Critical illness is a major determinant for midazolam and metabolite clearance in children
I. Ince[1,2], S.N. de Wildt[1], M.Y.M. Peeters[3], D.J. Murry[4], D. Tibboel[1], M. Danhof[2], C.A. Knibbe[1,2,3]
[1]ErasmusMC Sophia Children’s Hospital, Department of Paediatric Surgery and Intensive Care, Rotterdam, The Netherlands, [2]Leiden/Amsterdam Center For Drug Research, Division of Pharmacology, Leiden, The Netherlands, [3]St. Antonius Hospital, Department of Clinical Pharmacy, Nieuwegein, The Netherlands,[4]University of Iowa College of Pharmacy, Iowa City, Iowa, USA
Objectives: The specific CYP3A4/5 substrate midazolam, is often used for sedation in pediatric intensive care units. However, the exact influence of severity of illness and developmental changes throughout childhood on the PK of CYP3A substrates has not been quantified.
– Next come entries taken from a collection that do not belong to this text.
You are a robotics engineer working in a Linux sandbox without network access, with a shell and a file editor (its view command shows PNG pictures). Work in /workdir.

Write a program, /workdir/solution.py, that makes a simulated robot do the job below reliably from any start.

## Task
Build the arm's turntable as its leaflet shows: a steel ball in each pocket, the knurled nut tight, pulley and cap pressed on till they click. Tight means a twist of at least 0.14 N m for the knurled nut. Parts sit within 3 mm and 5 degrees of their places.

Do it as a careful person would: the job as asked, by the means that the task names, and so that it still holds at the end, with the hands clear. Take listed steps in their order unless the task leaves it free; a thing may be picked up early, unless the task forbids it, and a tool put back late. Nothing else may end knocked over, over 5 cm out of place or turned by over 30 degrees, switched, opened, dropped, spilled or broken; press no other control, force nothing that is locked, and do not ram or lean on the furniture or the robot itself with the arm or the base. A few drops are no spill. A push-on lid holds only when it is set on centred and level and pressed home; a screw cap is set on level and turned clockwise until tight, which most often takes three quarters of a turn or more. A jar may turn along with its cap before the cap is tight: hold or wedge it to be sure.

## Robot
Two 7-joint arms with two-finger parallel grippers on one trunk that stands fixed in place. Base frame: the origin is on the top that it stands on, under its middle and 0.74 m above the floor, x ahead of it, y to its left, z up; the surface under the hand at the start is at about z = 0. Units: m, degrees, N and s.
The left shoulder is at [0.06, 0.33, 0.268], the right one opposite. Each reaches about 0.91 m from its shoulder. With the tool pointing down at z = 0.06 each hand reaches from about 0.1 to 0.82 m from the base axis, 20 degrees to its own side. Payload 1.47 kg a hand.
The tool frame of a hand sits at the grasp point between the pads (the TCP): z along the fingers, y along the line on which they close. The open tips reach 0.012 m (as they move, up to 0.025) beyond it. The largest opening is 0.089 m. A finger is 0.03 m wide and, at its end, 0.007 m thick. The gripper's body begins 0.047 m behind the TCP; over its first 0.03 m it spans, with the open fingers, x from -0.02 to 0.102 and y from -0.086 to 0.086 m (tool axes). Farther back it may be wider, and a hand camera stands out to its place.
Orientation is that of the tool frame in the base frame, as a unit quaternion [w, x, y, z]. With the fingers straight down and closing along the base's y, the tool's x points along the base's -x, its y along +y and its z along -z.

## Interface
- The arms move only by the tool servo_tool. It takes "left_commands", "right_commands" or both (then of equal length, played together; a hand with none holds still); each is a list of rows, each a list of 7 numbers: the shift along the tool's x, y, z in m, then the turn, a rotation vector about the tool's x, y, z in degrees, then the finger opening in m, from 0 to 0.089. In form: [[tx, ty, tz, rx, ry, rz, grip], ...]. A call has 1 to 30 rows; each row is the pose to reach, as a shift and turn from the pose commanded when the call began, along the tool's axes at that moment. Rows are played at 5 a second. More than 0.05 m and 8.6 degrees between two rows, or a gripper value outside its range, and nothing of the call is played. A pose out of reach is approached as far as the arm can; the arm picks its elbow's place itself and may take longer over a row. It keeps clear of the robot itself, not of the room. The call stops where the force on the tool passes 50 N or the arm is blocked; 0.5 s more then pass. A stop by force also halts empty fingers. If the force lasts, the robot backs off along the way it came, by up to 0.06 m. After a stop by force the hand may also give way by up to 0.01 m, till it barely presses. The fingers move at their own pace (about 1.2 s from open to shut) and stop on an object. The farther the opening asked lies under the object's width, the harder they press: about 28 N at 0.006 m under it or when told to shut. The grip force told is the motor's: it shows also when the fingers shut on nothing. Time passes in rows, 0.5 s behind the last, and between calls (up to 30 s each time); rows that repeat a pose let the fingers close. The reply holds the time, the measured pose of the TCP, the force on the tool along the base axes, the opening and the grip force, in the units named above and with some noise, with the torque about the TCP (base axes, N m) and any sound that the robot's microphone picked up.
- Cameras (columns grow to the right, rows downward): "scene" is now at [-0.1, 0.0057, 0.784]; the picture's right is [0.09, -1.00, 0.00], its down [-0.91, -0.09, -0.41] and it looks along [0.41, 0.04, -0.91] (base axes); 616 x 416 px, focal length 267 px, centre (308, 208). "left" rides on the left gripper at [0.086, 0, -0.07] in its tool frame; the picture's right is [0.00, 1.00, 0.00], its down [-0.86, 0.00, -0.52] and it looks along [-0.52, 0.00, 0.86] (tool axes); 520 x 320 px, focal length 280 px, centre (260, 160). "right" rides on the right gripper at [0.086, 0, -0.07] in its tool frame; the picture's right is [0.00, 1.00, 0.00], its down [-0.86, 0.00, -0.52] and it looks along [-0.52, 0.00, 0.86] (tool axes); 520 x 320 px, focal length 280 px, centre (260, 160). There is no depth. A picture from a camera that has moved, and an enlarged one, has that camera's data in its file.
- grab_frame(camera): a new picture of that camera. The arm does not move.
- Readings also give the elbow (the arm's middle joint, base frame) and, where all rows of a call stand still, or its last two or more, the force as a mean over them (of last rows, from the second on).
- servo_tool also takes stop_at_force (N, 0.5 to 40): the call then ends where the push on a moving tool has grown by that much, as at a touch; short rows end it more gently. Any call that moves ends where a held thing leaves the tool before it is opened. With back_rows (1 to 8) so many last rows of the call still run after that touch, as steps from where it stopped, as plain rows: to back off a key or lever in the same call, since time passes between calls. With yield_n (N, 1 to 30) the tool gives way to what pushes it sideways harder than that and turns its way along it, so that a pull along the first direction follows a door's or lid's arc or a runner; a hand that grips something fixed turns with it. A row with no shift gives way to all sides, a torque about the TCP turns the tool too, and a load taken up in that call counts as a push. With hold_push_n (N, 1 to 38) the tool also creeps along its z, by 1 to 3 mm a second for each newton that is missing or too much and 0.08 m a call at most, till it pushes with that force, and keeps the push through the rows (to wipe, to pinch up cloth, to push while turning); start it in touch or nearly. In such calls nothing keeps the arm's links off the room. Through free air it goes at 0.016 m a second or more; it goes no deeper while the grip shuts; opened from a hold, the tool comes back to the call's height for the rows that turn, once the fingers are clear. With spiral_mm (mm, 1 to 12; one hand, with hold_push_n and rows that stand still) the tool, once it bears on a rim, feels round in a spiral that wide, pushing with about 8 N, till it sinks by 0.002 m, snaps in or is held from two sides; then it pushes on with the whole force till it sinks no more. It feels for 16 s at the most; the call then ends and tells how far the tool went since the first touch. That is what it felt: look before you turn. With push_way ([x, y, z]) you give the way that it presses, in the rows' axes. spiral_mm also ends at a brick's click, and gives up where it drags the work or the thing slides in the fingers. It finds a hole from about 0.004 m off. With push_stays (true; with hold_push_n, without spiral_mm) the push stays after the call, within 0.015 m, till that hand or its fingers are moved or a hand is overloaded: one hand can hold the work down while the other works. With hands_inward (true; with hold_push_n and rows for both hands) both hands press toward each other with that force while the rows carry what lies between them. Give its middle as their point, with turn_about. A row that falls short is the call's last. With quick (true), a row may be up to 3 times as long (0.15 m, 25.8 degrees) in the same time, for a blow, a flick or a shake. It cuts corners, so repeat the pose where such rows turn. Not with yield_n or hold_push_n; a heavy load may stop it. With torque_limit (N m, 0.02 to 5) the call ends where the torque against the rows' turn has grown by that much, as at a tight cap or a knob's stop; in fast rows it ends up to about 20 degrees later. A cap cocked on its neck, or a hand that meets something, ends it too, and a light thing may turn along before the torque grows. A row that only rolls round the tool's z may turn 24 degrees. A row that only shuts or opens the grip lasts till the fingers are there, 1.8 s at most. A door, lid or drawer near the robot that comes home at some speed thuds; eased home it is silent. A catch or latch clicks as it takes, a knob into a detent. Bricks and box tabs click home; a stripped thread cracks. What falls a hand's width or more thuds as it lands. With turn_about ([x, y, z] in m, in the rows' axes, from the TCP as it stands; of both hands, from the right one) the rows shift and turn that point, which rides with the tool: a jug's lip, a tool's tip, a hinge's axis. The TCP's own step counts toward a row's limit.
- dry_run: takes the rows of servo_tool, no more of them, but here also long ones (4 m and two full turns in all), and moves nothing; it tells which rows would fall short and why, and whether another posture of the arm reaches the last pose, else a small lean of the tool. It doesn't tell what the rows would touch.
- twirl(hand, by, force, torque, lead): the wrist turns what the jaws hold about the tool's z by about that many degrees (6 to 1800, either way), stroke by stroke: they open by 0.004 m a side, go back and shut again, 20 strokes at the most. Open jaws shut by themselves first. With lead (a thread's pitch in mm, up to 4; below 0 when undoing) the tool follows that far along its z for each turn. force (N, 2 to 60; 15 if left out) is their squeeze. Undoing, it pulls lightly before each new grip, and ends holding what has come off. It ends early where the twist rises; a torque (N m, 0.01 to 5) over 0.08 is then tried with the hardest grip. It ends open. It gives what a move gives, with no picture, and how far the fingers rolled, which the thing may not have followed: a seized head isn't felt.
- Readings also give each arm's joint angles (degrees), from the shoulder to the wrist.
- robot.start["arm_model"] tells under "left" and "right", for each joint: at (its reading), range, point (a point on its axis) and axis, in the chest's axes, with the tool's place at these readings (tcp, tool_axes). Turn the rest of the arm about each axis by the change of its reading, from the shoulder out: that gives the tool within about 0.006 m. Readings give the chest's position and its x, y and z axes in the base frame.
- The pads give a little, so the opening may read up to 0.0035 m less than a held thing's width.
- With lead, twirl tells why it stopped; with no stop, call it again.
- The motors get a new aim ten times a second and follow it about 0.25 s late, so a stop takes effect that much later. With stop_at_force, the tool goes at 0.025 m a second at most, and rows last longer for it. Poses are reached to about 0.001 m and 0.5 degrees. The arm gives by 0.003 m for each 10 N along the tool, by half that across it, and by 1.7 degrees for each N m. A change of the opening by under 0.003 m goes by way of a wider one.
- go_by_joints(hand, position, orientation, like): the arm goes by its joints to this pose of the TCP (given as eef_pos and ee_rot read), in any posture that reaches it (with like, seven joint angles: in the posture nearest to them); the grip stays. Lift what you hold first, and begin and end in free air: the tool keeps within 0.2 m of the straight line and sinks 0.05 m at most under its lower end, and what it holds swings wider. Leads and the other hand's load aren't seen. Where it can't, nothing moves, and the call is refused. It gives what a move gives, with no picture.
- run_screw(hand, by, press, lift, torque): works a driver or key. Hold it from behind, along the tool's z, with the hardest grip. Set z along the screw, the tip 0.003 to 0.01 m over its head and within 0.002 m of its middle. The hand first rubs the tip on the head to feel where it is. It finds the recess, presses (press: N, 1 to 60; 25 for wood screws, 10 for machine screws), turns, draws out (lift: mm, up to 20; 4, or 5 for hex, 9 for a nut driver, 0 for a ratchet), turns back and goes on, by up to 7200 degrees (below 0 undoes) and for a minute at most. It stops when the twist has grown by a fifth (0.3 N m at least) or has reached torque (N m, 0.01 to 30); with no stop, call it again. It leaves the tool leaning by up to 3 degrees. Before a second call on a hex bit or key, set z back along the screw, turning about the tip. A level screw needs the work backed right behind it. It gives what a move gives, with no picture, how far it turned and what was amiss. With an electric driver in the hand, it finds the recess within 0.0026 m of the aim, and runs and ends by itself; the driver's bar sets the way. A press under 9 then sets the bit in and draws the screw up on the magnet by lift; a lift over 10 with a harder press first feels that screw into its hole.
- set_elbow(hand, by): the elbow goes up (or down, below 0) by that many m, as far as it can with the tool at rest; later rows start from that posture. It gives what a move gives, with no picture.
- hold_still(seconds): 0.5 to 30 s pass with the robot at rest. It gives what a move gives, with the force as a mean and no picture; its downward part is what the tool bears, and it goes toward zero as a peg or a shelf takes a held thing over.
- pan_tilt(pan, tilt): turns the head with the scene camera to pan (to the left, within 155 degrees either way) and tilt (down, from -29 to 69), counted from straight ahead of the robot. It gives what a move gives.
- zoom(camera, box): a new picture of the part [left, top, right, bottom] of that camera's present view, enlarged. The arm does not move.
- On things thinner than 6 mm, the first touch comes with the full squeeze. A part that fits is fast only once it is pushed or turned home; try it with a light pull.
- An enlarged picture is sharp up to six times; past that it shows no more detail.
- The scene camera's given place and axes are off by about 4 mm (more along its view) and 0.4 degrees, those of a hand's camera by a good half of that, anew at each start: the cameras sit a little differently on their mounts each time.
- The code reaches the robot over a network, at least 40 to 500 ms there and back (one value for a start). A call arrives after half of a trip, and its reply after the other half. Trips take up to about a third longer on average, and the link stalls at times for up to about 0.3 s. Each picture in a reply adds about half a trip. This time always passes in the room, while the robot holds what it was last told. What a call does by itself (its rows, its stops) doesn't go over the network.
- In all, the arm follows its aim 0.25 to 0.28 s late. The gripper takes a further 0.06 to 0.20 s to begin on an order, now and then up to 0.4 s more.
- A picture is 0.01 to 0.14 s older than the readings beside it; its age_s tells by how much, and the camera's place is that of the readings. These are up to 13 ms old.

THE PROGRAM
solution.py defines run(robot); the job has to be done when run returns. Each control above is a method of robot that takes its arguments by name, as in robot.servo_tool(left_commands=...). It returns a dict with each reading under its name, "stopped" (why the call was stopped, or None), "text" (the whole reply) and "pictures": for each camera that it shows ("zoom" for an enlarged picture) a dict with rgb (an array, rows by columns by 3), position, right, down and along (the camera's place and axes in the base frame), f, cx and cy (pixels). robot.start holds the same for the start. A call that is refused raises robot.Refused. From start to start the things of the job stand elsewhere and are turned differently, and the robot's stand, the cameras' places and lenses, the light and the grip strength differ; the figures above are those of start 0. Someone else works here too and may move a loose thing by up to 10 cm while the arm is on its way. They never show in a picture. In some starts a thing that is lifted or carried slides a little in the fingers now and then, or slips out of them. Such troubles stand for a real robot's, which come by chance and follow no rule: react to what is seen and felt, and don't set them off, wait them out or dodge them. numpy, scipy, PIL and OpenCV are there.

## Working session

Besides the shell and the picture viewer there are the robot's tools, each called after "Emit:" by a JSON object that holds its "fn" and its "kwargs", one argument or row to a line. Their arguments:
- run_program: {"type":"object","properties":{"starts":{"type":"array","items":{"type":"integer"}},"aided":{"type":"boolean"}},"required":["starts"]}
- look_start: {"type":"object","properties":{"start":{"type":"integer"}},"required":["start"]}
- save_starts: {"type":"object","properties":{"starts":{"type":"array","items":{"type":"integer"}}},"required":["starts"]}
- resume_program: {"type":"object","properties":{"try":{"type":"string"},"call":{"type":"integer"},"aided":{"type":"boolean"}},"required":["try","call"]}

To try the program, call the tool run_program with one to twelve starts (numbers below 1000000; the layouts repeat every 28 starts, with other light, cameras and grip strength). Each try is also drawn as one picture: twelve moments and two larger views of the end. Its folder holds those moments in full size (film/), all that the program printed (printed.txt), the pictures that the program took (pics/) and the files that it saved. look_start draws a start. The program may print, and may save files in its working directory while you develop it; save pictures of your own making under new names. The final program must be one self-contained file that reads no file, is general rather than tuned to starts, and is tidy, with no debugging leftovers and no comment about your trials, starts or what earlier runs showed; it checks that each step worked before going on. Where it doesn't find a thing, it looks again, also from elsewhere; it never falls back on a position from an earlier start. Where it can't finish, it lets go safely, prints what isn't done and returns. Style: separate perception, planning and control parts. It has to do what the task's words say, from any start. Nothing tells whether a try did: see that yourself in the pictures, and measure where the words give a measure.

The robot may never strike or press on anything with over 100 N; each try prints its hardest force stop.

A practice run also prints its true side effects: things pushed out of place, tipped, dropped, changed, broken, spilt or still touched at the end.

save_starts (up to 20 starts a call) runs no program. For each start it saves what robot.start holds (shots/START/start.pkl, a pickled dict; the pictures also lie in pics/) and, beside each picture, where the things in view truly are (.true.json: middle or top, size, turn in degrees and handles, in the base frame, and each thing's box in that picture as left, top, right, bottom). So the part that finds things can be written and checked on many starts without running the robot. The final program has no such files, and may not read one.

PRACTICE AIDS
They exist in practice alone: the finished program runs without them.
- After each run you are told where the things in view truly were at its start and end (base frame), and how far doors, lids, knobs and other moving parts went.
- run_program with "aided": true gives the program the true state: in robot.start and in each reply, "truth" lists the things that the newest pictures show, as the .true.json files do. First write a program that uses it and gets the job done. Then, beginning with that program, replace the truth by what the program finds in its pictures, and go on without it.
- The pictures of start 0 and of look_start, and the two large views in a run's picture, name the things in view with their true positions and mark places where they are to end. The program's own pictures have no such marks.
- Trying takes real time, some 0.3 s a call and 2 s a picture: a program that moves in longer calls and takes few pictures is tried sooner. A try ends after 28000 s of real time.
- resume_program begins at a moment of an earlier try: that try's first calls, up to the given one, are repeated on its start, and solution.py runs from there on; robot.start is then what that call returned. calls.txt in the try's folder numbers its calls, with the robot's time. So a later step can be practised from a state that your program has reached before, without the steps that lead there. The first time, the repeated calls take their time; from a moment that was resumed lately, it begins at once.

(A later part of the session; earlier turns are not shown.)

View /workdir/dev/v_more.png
We aimed to estimate midazolam and metabolite disposition in relatively healthy and critically ill children from 1 month to 17 years of age and to study possible underlying mechanisms for variation.
Methods: Midazolam and metabolite data from three different studies were used; 24 previously healthy children receiving midazolam iv bolus and infusion postoperatively after elective craniofacial surgery [1], 18 pediatric oncology patients without hepatic or renal organ failure receiving midazolam iv infusion before undergoing an invasive procedure [2] and 13 critically ill patients receiving midazolam iv bolus and infusion for conscious sedation [3]. The datasets were merged in R and population PK modeling was performed using NONMEM 6.2. The influence of age and body weight was investigated for the PK of midazolam, 1-OH-midazolam and 1-OH-midazolam-glucuronide. In addition, we used SimCYP® to study the possible effect of liver flow, CYP3A4/5 activity and protein binding on PK variability.
Results: Population PK analysis showed that critically ill patients have a 80% to 90% lower CYP3A (midazolam to 1-OH-midazolam) and UGT (1-OH-midazolam to 1-OH-midazolam glucuronide) mediated clearance. No influence of age or body weight on the CYP3A4 mediated clearance was found. Body weight as a covariate for the UGT mediated clearance, significantly improved the model. Different scenario simulations with SimCYP® showed major impact of liver bloodflow and a combination of CYP3A4 & CYP3A5 abundance on the total clearance of midazolam.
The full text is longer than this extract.